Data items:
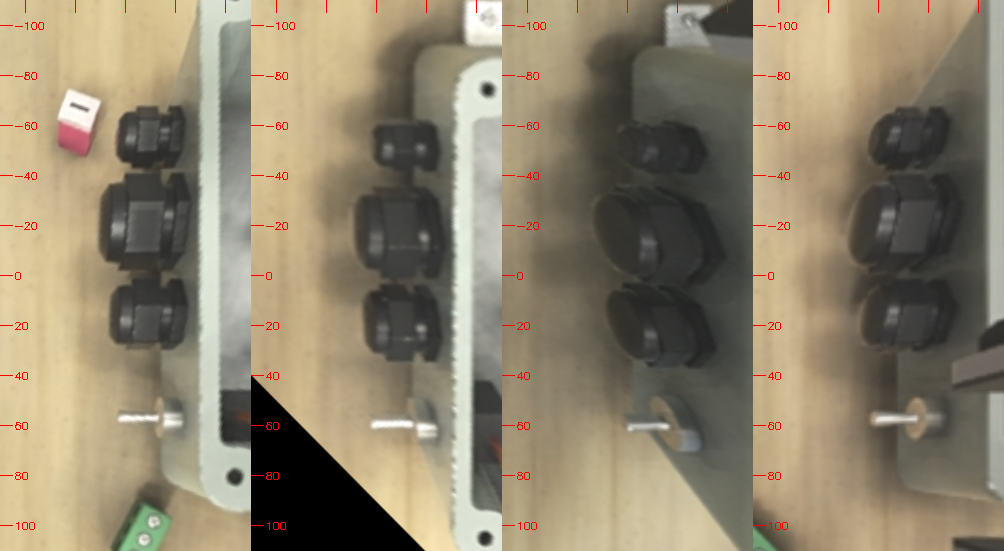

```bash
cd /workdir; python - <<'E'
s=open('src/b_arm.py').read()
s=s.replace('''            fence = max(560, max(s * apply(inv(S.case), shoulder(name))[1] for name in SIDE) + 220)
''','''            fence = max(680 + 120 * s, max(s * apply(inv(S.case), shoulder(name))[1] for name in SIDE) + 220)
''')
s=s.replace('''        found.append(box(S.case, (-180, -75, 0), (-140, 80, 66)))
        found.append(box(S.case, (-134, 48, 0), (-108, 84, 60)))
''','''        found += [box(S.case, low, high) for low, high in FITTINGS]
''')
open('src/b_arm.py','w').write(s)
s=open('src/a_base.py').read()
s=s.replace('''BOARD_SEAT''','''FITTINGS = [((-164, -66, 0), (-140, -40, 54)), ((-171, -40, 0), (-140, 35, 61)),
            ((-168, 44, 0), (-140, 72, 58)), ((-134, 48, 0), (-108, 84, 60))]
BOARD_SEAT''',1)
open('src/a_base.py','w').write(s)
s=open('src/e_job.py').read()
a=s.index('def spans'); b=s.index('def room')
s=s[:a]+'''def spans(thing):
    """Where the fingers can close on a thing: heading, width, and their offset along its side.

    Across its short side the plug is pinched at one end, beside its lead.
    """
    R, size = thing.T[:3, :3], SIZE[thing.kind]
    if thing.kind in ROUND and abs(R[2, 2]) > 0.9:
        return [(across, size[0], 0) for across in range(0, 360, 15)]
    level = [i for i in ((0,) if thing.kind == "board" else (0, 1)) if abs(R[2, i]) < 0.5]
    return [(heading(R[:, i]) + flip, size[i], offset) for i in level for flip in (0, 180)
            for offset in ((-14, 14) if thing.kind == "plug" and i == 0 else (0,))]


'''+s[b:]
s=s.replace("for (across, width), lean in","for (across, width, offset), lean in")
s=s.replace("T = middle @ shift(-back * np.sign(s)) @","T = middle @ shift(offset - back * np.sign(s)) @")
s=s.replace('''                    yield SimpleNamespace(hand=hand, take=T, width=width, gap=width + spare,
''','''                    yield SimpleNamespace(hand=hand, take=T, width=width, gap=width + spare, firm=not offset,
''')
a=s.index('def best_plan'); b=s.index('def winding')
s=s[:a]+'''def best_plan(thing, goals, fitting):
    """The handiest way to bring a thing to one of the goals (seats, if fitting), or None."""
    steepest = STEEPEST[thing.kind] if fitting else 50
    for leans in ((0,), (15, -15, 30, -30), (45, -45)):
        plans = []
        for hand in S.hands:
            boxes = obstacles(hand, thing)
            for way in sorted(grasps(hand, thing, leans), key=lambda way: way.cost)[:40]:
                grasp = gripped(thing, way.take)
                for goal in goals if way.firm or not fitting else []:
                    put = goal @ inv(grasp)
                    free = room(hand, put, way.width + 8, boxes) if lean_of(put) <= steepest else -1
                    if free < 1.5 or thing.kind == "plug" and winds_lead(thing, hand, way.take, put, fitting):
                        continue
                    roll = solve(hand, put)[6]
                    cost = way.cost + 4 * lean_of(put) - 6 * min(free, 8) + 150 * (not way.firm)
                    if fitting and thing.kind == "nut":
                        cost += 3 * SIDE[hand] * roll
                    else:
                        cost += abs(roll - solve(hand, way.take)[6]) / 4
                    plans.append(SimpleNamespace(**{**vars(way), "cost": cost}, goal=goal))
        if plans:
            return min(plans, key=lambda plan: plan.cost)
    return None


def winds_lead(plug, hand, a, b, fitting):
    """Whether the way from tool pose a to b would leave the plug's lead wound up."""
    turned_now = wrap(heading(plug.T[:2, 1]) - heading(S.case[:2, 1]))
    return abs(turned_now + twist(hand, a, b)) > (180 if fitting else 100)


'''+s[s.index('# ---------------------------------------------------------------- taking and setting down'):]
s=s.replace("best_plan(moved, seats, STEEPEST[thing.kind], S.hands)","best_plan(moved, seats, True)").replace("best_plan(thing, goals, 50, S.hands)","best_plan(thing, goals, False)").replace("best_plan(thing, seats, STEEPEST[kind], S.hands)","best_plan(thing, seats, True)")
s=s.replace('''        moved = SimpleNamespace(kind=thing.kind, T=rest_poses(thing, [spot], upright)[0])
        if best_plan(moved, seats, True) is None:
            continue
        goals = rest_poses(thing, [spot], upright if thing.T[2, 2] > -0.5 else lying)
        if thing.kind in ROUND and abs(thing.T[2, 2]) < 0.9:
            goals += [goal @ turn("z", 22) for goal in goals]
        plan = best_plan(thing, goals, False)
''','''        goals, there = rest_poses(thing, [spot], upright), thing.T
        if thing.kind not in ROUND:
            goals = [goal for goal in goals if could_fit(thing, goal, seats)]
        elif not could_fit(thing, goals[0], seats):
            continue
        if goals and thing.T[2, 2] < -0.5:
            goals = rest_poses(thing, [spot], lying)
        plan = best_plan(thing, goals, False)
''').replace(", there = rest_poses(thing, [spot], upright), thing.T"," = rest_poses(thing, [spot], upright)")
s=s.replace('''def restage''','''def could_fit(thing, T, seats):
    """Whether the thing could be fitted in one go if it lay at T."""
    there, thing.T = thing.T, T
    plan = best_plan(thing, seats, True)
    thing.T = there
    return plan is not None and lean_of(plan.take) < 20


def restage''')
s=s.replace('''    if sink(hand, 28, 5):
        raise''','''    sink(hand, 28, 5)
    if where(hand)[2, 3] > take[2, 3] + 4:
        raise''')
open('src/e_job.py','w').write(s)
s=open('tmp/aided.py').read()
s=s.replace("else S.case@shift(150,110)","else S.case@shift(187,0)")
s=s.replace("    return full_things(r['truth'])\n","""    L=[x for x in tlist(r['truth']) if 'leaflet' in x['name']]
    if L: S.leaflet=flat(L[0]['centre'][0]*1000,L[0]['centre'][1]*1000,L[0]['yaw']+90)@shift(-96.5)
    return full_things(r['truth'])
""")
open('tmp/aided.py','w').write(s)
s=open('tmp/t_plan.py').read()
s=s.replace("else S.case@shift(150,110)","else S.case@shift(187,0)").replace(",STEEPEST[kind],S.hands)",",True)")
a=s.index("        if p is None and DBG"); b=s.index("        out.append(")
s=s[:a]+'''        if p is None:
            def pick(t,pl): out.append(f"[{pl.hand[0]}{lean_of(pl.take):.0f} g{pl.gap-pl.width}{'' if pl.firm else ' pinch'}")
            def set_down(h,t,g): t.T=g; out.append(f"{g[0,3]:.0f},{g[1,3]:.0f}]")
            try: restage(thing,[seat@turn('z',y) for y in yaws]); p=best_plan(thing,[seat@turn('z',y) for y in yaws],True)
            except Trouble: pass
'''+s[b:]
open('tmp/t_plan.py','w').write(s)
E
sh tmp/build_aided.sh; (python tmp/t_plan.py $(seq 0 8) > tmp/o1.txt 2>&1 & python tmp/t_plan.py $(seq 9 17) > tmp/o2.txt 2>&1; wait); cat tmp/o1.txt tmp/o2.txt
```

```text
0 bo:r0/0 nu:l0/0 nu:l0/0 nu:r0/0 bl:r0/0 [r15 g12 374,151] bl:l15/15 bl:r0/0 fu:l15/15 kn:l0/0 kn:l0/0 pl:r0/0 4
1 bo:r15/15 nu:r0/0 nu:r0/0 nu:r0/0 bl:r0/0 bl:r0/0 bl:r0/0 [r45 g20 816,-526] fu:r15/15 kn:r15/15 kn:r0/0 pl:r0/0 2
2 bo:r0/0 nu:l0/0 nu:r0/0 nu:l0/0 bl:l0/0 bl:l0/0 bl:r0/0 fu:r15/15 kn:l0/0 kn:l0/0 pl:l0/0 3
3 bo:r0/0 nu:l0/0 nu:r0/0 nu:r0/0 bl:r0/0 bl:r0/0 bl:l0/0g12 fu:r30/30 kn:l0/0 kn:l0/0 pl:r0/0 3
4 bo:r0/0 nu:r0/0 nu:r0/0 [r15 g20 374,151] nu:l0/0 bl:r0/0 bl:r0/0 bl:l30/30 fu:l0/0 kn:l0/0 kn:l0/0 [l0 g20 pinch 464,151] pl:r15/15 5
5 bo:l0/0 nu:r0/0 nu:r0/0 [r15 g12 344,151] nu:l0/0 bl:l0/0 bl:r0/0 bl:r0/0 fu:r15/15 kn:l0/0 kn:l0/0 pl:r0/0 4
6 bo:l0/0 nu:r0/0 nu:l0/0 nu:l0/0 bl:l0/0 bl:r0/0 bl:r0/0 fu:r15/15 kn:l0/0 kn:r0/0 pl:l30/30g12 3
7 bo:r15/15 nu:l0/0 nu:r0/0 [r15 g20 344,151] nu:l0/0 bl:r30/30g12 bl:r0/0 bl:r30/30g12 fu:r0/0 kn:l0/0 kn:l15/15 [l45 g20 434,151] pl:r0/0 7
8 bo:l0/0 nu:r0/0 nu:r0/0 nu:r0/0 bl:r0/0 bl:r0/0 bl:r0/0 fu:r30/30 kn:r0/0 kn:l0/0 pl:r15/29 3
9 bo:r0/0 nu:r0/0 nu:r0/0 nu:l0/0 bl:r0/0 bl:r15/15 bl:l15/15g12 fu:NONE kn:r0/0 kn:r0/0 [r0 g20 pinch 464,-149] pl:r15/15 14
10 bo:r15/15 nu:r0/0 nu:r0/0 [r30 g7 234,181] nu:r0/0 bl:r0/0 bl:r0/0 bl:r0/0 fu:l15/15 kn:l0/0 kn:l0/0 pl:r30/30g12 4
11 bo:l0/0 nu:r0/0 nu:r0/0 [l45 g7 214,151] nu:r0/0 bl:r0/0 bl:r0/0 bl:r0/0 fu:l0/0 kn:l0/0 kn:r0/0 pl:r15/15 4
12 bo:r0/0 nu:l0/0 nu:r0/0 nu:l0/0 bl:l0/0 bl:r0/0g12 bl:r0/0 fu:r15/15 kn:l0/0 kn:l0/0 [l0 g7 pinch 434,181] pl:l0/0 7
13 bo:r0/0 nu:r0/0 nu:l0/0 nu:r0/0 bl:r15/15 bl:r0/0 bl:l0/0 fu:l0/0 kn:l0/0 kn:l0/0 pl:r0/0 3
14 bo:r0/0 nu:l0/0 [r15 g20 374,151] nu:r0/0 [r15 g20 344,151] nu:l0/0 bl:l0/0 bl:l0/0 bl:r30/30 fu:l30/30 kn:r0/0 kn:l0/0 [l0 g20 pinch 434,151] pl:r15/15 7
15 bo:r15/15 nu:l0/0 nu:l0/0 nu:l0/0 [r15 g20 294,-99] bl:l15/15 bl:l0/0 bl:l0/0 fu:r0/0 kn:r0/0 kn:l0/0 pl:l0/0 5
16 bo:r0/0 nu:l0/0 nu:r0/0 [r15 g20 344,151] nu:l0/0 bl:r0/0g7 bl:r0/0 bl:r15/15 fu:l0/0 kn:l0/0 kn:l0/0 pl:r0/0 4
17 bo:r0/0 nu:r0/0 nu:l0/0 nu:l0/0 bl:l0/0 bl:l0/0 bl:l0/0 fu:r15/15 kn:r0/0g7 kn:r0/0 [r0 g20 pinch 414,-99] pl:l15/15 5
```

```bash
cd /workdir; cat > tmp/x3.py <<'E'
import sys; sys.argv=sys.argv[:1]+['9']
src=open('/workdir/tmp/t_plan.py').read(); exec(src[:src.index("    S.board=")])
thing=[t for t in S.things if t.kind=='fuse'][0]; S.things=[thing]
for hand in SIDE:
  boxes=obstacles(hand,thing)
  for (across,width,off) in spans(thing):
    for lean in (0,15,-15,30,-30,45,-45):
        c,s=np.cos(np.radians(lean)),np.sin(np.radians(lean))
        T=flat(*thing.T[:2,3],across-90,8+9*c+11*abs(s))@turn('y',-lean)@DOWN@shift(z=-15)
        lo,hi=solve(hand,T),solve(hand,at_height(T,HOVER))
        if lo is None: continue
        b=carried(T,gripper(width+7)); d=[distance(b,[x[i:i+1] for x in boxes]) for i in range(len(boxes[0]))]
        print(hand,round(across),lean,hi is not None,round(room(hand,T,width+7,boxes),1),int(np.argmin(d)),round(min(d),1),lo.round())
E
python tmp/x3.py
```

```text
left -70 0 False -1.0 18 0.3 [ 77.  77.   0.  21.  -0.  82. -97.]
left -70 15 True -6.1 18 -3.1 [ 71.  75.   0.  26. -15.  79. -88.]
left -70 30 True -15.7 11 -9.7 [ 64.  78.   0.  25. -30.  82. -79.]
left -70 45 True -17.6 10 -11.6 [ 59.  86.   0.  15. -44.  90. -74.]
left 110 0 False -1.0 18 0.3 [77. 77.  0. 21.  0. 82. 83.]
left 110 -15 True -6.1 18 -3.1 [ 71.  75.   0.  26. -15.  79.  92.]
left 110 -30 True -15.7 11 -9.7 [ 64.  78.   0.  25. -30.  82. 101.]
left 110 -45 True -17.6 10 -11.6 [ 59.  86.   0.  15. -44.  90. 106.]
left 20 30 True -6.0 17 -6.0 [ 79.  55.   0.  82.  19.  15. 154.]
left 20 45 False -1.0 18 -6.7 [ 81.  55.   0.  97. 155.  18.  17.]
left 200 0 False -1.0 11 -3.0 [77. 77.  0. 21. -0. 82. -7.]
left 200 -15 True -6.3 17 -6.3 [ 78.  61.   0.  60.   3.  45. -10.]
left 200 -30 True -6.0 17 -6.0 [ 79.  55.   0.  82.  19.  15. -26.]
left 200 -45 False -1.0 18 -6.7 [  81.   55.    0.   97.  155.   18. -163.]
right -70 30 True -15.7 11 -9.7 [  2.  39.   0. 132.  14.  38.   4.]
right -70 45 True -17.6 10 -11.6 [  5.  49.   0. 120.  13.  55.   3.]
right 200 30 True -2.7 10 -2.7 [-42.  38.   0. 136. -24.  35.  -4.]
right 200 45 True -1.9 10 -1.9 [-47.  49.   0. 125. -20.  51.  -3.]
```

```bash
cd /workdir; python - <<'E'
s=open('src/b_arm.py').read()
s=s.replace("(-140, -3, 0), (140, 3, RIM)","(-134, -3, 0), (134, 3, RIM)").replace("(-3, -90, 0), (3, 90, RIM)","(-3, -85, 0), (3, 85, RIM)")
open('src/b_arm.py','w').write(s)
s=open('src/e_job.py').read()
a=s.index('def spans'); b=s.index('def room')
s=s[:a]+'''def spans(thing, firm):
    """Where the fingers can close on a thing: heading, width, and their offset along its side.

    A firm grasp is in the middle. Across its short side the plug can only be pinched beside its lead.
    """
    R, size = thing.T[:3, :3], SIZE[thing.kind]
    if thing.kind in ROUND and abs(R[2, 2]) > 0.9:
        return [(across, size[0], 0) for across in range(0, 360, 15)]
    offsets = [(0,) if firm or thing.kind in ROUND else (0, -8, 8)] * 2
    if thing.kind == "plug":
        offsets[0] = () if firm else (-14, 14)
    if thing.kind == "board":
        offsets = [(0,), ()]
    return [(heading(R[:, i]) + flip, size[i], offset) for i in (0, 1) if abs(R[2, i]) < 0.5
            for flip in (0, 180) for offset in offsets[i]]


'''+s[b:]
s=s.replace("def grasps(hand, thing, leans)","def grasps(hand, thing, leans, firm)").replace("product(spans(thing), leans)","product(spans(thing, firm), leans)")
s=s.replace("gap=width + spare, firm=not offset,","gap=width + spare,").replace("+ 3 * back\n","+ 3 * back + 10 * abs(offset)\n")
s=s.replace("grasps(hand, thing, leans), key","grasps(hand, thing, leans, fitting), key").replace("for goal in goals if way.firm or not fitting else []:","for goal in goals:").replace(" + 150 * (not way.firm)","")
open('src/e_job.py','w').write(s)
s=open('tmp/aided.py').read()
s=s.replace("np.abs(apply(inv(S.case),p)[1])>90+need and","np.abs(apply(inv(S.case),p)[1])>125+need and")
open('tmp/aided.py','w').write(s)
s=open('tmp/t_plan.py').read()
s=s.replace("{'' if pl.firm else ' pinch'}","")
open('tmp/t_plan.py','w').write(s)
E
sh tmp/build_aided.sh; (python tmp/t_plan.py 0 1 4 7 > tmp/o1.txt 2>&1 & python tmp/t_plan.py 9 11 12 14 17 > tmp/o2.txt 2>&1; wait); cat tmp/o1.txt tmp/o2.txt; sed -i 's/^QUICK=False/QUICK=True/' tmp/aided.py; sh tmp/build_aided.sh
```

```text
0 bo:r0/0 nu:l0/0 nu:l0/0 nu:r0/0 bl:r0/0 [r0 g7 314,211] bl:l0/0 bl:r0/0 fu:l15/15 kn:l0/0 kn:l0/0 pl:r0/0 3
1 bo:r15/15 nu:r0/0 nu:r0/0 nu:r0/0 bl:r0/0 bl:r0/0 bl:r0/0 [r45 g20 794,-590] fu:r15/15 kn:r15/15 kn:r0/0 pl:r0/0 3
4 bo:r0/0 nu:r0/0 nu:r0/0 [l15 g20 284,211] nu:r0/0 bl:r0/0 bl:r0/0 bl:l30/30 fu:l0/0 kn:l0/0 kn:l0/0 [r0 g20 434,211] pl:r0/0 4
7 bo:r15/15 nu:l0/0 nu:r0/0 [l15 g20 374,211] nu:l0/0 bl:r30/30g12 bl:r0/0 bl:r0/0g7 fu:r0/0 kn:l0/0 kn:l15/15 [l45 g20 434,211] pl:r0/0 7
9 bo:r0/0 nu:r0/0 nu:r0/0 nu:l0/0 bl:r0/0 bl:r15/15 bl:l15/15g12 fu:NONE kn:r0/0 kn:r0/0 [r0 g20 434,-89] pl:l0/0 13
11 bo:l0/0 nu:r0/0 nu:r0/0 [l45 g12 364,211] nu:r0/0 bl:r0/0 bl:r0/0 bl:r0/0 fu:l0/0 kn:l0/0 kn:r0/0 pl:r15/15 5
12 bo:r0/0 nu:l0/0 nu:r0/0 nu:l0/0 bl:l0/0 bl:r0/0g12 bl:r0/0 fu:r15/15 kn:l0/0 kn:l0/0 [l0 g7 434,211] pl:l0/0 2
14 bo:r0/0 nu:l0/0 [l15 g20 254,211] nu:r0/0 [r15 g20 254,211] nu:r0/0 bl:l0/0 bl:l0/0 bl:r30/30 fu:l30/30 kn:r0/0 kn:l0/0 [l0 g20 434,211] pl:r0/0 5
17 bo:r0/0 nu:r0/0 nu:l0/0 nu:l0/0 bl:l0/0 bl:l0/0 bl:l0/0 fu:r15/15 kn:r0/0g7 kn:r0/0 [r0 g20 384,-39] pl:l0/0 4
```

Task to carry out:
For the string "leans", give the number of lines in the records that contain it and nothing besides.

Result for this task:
4